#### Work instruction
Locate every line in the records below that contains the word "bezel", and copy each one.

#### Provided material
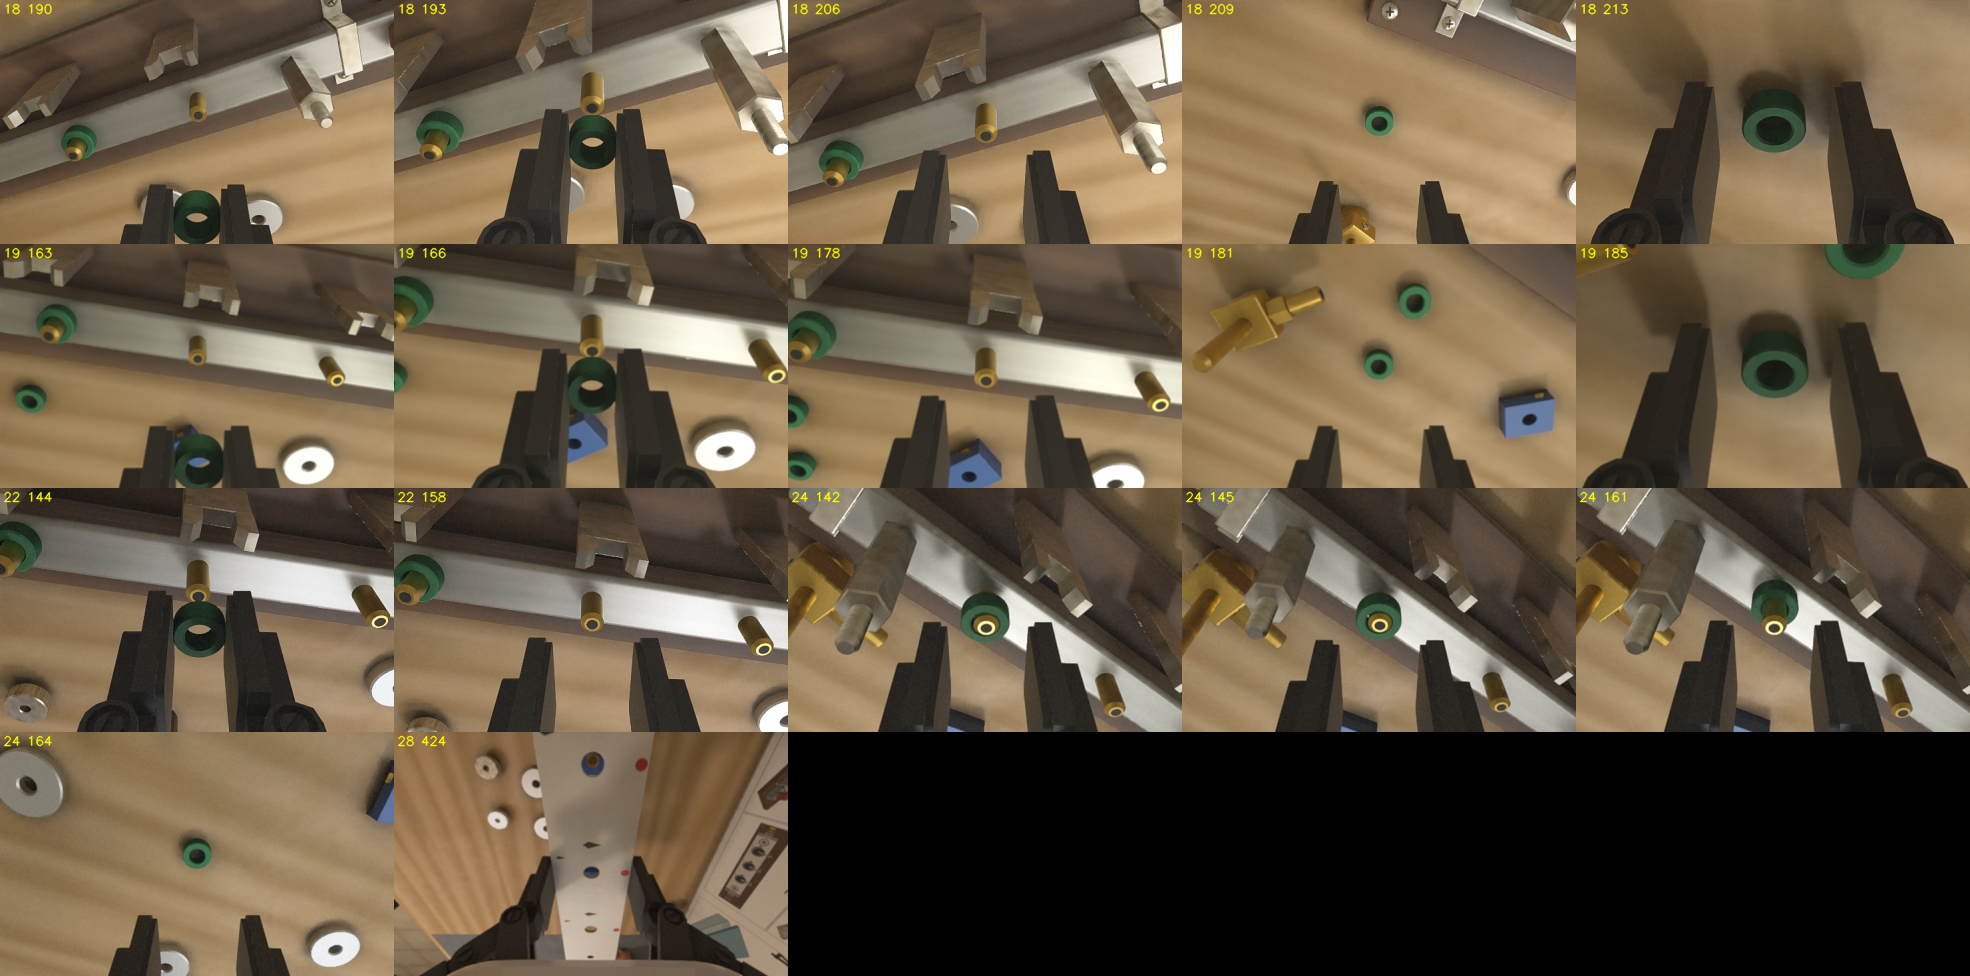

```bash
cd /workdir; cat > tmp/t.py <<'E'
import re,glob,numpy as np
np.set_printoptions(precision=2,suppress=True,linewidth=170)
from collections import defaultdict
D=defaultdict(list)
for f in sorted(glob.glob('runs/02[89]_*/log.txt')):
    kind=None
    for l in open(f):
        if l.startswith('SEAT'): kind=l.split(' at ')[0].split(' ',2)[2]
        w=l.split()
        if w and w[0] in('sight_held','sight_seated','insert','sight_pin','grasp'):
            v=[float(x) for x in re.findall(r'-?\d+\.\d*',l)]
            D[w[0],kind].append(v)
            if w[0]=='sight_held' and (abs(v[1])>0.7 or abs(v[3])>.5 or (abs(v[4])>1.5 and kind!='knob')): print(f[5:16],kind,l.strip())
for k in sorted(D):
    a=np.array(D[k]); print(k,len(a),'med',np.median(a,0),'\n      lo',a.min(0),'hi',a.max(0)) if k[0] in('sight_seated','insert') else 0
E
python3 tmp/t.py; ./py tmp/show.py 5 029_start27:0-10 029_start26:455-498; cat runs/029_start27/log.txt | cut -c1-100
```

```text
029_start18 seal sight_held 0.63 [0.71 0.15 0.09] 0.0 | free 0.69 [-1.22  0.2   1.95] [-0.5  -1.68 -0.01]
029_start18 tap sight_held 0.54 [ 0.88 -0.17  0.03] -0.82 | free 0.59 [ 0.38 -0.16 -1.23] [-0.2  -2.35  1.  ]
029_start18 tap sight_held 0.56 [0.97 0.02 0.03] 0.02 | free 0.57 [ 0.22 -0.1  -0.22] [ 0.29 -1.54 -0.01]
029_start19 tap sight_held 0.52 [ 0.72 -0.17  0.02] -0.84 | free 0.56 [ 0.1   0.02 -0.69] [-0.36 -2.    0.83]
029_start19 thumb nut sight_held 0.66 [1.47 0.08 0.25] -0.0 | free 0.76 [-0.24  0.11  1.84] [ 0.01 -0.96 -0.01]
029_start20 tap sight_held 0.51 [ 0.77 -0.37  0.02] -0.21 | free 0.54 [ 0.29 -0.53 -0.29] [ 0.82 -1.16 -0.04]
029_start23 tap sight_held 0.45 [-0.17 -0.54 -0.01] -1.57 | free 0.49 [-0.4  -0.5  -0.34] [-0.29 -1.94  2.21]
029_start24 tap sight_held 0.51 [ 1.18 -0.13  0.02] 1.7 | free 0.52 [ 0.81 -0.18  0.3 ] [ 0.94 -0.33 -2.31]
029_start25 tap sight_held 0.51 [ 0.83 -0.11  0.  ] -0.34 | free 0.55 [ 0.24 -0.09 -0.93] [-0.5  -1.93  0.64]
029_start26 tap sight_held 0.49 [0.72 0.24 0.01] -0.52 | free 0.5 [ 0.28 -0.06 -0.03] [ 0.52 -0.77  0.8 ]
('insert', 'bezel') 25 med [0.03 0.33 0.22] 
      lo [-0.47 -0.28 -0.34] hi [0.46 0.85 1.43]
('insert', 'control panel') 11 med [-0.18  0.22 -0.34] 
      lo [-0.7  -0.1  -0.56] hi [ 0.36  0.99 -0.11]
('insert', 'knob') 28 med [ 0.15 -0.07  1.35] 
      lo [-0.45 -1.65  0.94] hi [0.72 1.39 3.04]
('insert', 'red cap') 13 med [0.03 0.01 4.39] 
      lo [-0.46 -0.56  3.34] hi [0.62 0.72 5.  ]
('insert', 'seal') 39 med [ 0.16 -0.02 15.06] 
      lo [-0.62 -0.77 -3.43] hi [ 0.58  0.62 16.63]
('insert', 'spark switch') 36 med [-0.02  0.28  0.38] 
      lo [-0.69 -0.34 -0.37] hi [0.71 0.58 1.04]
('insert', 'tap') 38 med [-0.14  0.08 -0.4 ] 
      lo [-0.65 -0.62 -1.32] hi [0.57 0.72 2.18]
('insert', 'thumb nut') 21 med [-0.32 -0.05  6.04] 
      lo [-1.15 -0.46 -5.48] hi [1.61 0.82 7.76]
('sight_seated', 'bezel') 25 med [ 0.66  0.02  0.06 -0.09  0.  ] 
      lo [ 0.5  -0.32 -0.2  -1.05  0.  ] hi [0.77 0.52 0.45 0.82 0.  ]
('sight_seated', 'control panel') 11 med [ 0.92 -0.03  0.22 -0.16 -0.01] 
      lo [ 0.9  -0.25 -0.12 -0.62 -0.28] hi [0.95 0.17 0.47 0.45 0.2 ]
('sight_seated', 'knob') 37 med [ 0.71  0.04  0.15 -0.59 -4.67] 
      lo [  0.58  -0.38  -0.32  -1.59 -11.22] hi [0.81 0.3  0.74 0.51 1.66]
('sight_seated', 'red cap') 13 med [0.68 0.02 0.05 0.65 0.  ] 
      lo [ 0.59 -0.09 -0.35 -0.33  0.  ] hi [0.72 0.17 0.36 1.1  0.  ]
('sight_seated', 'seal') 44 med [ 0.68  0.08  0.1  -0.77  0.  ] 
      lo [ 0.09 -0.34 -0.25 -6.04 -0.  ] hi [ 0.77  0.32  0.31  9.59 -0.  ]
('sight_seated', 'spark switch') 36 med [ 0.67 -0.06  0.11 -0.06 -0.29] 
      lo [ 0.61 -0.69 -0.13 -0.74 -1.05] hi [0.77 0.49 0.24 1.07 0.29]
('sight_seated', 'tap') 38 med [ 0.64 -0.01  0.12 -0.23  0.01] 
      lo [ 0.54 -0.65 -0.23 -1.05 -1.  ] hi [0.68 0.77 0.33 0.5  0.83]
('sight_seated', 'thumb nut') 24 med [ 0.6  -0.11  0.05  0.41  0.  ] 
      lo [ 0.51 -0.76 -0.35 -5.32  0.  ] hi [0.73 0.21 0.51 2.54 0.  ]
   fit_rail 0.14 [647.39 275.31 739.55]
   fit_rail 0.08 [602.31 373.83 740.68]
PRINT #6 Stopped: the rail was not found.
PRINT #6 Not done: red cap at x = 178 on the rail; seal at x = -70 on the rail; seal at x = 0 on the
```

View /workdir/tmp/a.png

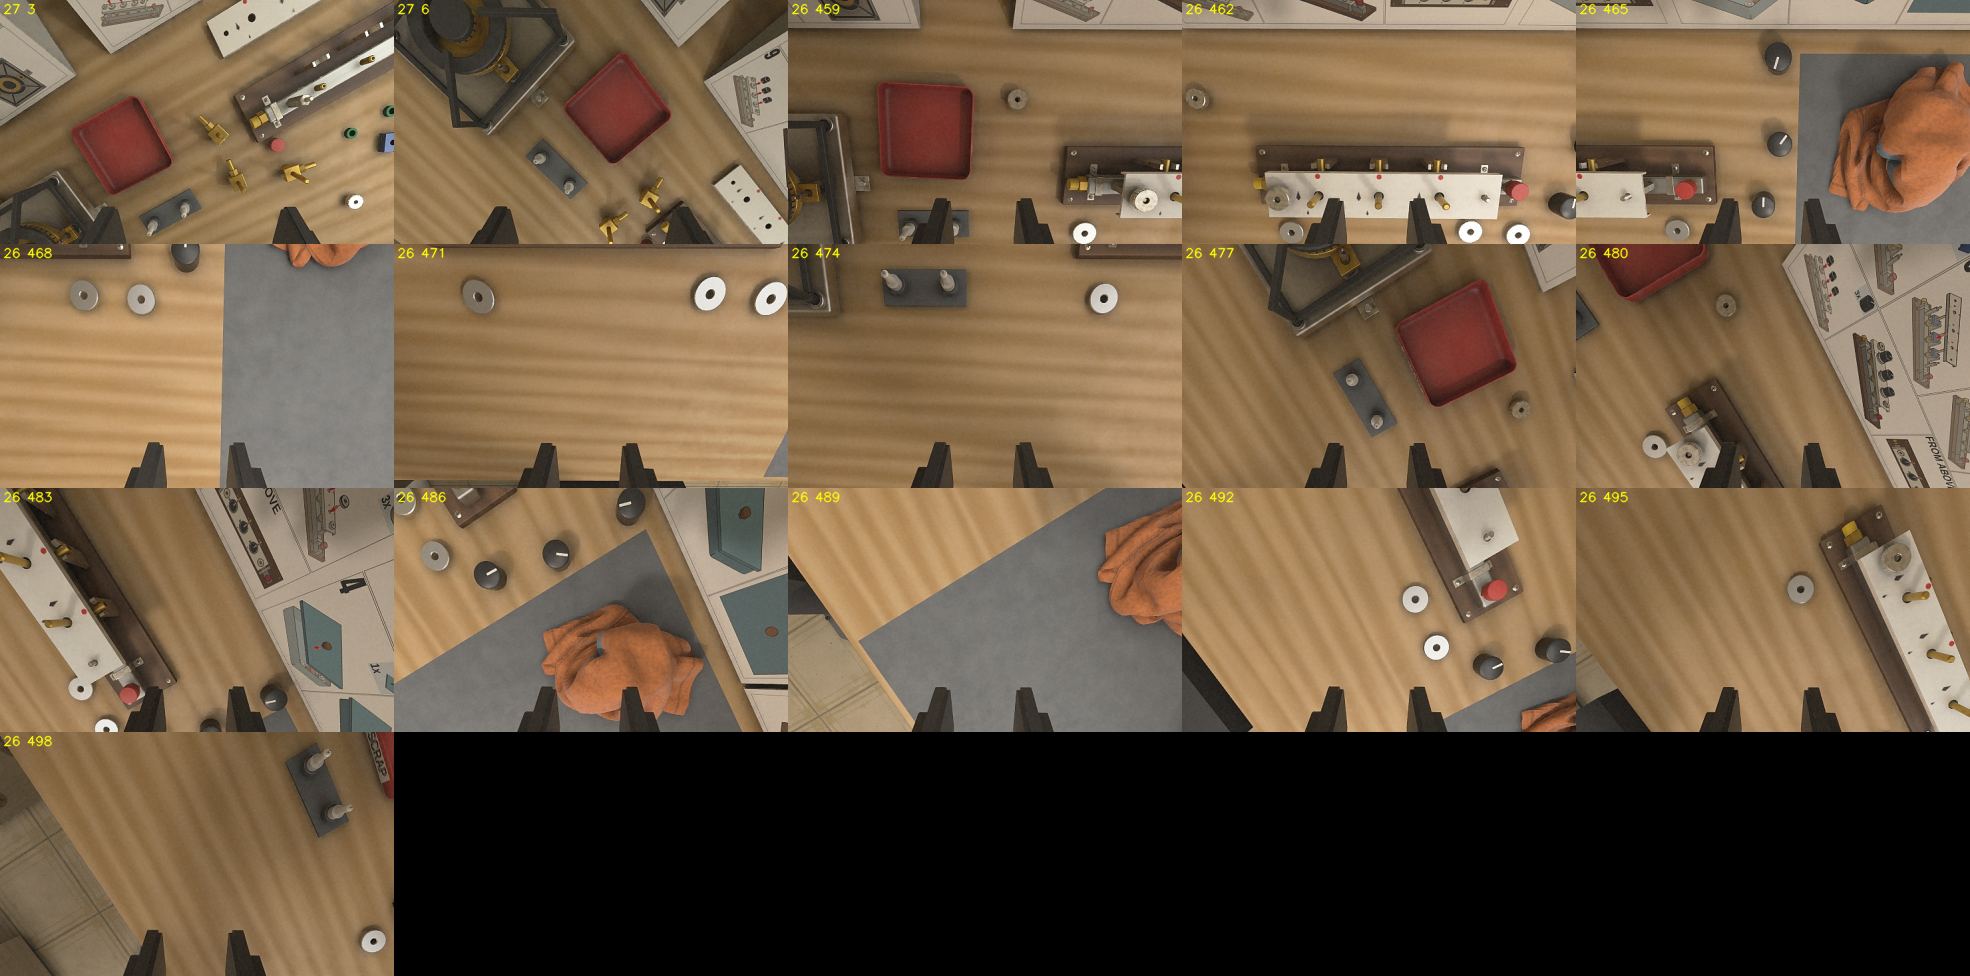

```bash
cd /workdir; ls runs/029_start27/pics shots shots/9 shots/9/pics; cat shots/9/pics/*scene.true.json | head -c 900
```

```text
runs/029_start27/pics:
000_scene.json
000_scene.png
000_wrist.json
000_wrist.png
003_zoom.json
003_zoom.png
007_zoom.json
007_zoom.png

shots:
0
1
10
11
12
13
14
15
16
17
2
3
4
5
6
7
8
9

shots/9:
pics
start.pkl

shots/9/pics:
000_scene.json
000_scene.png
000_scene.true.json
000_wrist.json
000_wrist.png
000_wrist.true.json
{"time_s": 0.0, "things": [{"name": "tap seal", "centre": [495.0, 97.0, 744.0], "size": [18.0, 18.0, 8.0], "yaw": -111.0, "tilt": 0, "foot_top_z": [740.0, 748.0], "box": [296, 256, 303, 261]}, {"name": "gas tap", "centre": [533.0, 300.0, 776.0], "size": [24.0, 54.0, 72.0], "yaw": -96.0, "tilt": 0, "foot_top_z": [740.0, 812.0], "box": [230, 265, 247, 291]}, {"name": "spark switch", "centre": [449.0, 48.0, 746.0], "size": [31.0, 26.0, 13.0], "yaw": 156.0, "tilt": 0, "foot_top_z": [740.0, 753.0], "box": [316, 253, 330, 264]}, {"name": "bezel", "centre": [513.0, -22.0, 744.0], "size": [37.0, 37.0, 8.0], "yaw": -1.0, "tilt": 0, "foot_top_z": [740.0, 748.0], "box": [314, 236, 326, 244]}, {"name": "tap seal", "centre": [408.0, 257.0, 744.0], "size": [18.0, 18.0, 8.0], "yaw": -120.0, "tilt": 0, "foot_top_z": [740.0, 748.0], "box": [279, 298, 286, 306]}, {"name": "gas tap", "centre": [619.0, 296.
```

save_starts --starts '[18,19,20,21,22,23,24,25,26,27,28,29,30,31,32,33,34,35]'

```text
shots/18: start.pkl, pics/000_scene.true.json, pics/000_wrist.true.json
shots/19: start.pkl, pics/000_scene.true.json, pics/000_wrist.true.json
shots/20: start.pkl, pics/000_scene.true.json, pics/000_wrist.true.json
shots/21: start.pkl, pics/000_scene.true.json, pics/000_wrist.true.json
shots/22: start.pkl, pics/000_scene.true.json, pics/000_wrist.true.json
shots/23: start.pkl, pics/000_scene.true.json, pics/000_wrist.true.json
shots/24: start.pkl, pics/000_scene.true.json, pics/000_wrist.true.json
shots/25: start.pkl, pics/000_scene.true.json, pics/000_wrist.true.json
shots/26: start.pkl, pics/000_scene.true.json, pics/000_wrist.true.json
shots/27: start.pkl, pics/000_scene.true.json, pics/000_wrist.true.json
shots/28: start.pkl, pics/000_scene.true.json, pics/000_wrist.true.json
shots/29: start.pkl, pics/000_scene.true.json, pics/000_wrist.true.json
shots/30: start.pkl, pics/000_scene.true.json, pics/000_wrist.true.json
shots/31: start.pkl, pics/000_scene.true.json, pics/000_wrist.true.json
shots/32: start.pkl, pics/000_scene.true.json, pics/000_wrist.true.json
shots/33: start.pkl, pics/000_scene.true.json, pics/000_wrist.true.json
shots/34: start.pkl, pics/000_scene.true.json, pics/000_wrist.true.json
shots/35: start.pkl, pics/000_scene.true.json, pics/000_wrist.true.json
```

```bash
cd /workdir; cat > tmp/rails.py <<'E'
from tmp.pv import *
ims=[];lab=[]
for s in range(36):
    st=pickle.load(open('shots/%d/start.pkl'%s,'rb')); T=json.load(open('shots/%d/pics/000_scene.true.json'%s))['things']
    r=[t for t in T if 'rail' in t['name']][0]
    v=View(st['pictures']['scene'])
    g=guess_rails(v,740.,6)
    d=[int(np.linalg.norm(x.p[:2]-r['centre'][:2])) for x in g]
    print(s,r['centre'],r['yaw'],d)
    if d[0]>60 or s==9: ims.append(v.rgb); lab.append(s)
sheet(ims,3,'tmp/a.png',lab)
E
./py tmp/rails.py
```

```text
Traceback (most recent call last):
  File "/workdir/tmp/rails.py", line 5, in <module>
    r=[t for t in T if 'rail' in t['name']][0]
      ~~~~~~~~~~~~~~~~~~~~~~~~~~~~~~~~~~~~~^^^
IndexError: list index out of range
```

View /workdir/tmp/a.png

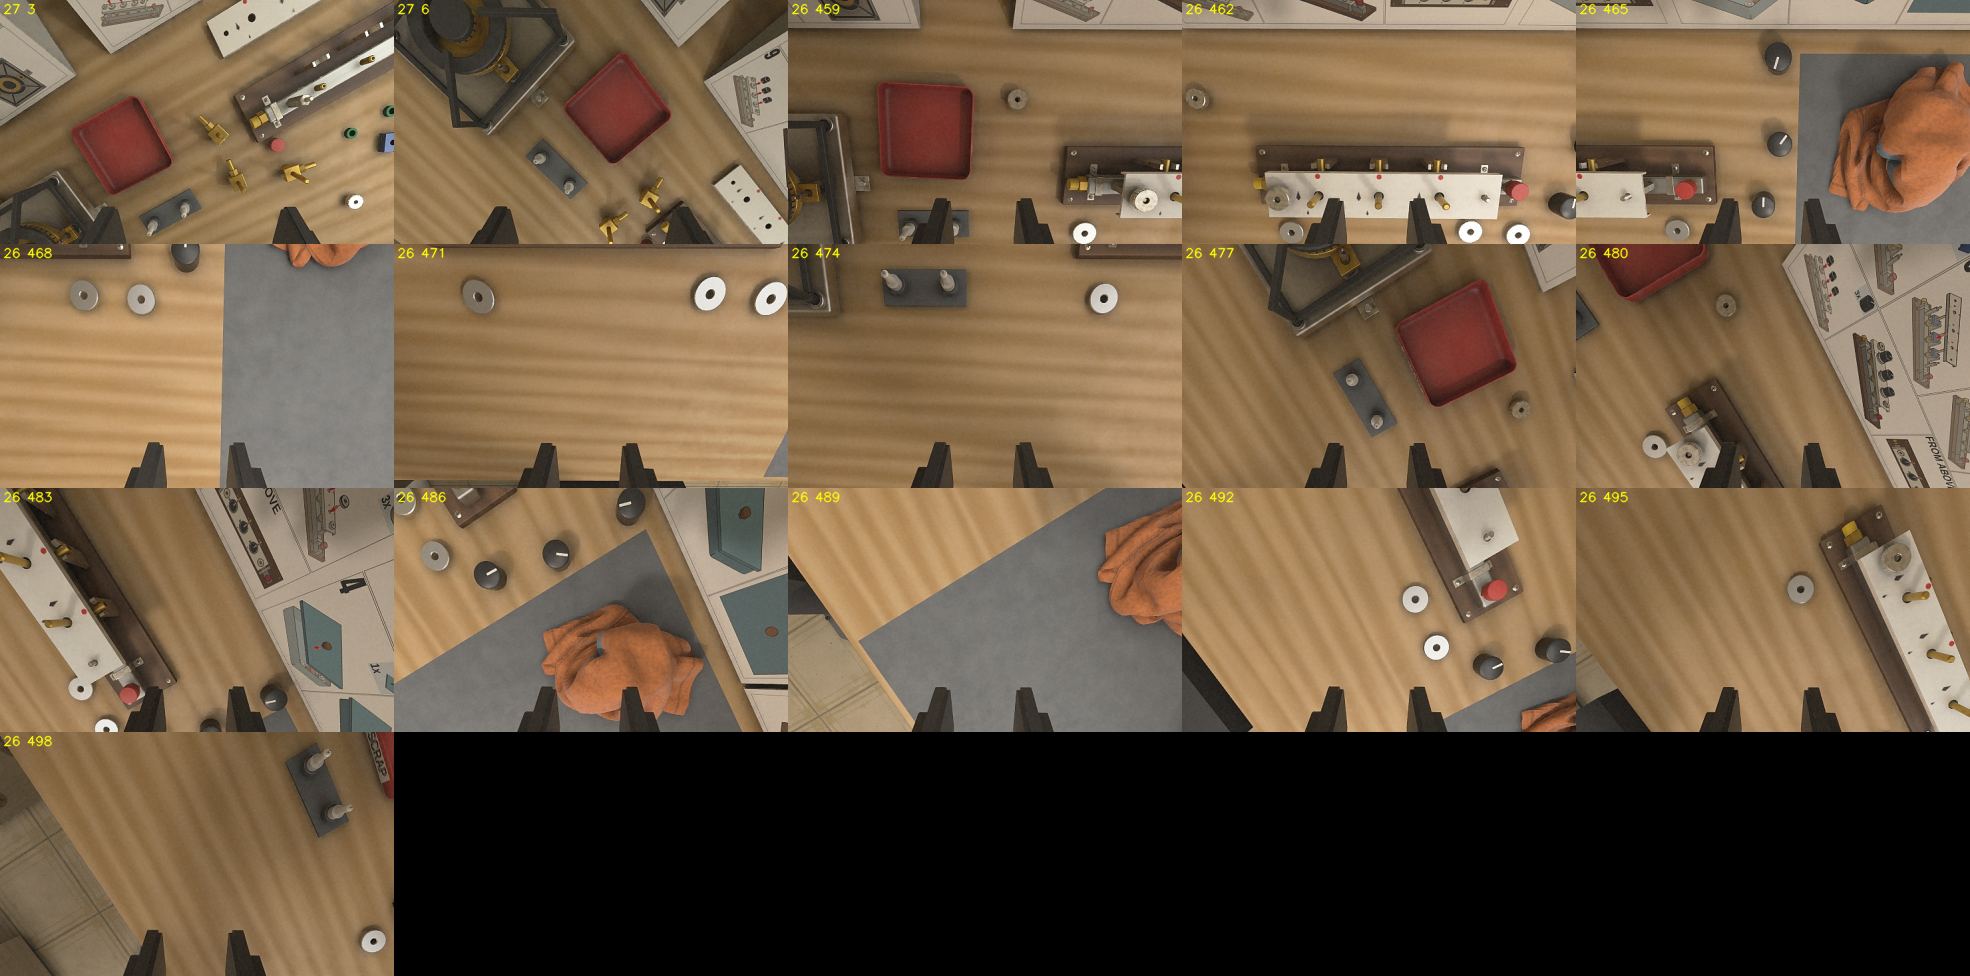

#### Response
('insert', 'bezel') 25 med [0.03 0.33 0.22] 
('sight_seated', 'bezel') 25 med [ 0.66  0.02  0.06 -0.09  0.  ] 
{"time_s": 0.0, "things": [{"name": "tap seal", "centre": [495.0, 97.0, 744.0], "size": [18.0, 18.0, 8.0], "yaw": -111.0, "tilt": 0, "foot_top_z": [740.0, 748.0], "box": [296, 256, 303, 261]}, {"name": "gas tap", "centre": [533.0, 300.0, 776.0], "size": [24.0, 54.0, 72.0], "yaw": -96.0, "tilt": 0, "foot_top_z": [740.0, 812.0], "box": [230, 265, 247, 291]}, {"name": "spark switch", "centre": [449.0, 48.0, 746.0], "size": [31.0, 26.0, 13.0], "yaw": 156.0, "tilt": 0, "foot_top_z": [740.0, 753.0], "box": [316, 253, 330, 264]}, {"name": "bezel", "centre": [513.0, -22.0, 744.0], "size": [37.0, 37.0, 8.0], "yaw": -1.0, "tilt": 0, "foot_top_z": [740.0, 748.0], "box": [314, 236, 326, 244]}, {"name": "tap seal", "centre": [408.0, 257.0, 744.0], "size": [18.0, 18.0, 8.0], "yaw": -120.0, "tilt": 0, "foot_top_z": [740.0, 748.0], "box": [279, 298, 286, 306]}, {"name": "gas tap", "centre": [619.0, 296.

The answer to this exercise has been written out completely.